If you're thinking that someone could exploit your cluster and create 20000 ConfigMaps, using the LimitRange is how you can prevent that. Example
apiVersion: v1
kind: ResourceQuota
metadata:
name: configmap-quota
namespace: my-namespace # Change to your namespace
spec:
hard:
configmaps: "10" # Maximum of 10 ConfigMaps allowed in the namespace
For cpu
and memory
Limits
apiVersion: v1
kind: List
items:
- apiVersion: v1
kind: ResourceQuota
metadata:
name: pods-high
spec:
hard:
cpu: "1000"
memory: "200Gi"
pods: "10"
scopeSelector:
matchExpressions:
- operator: In
scopeName: PriorityClass
values: ["high"]
- apiVersion: v1
kind: ResourceQuota
metadata:
name: pods-medium
spec:
hard:
cpu: "10"
memory: "20Gi"
pods: "10"
scopeSelector:
matchExpressions:
- operator: In
scopeName: PriorityClass
values: ["medium"]
# dfd
- apiVersion: v1
kind: ResourceQuota
metadata:
name: pods-low
spec:
hard:
cpu: "5"
memory: "10Gi"
pods: "10"
scopeSelector:
matchExpressions:
- operator: In
scopeName: PriorityClass
values: ["low"]
If you provision and Deployment with out Resource Allocation, Limit Range
will assign default values that are configured in the policy. this allows HPA to calculate the CPU and memory metrics
Best Practice: Always define requests
and limits
to prevent a single pod from consuming excessive resources.
To Make HPA works you need to have metrics, Example if you want to scale based on CPU and memory utilization then make sure metrics server is already installed on kubernetes.
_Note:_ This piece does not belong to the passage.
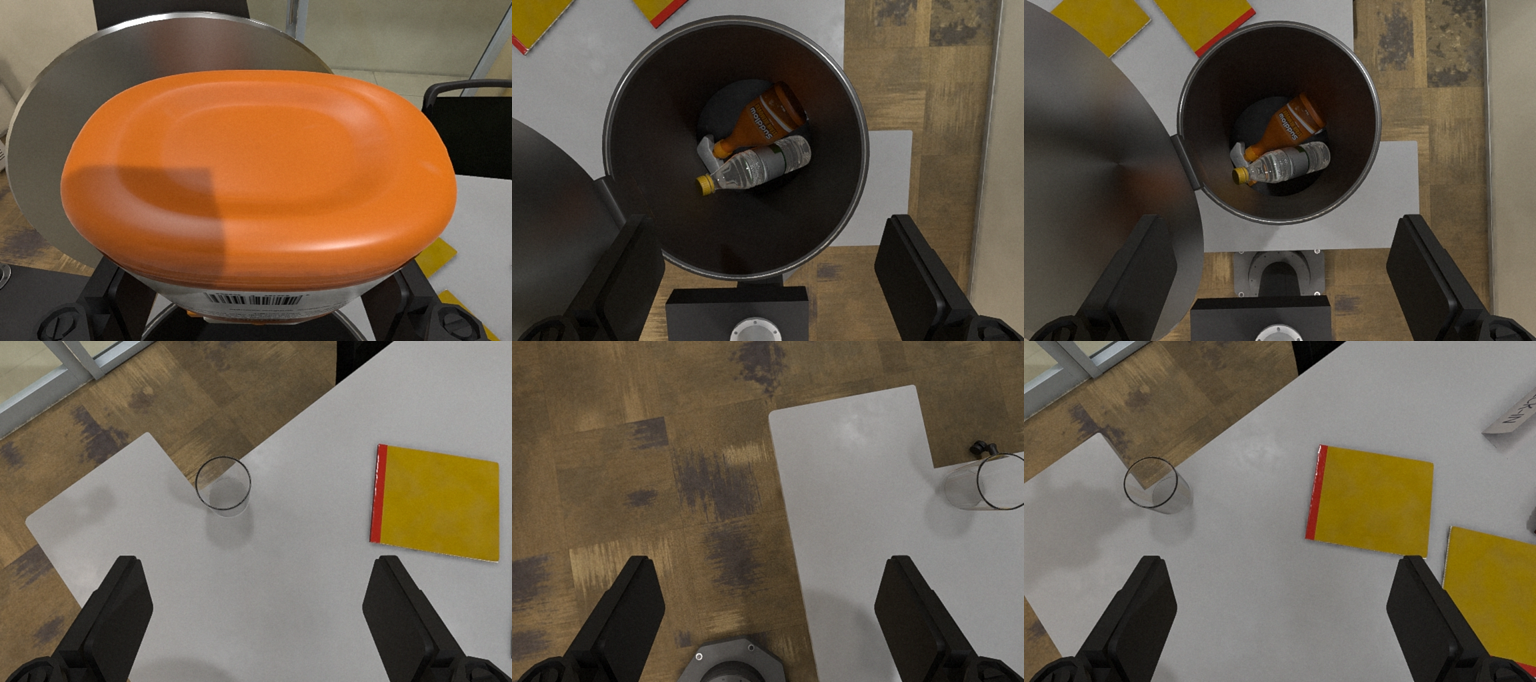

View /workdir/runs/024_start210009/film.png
By default it will checks CPU, Memory metrics
apiVersion: autoscaling/v2
kind: HorizontalPodAutoscaler
metadata:
name: my-hpa
spec:
scaleTargetRef:
apiVersion: apps/v1
kind: Deployment
name: my-deployment
minReplicas: 2
maxReplicas: 10
metrics:
- type: Resource
resource:
name: cpu
target:
type: Utilization
averageUtilization: 50
HPA determines the desired number of replicas using this formula:
desiredReplicas = (currentMetricValue/targetMetricValue)*currentReplicas
in above example, we set averageUtilization
is 50%
and assume current CPU Utilization is 80%
, based on formula
desiredReplicas=(80/50)*2 == 3.2
it will be rounded off to 3
.
there are other ways to configure the velocity of the scale. You can add behavior
configuration to the HAP manifest to have differnete velocity of scaling example
behavior:
scaleUp:
policies:
- type: Percent
value: 900
periodSeconds: 60
scaleDown:
policies:
- type: Pods
value: 1
periodSeconds: 600 # (i.e., scale down one pod every 10 min)
The 900
implies that 9 times
the current number of pods can be added, effectively making the number of replicas 10 times the current size. All other parameters are not specified (default values are used)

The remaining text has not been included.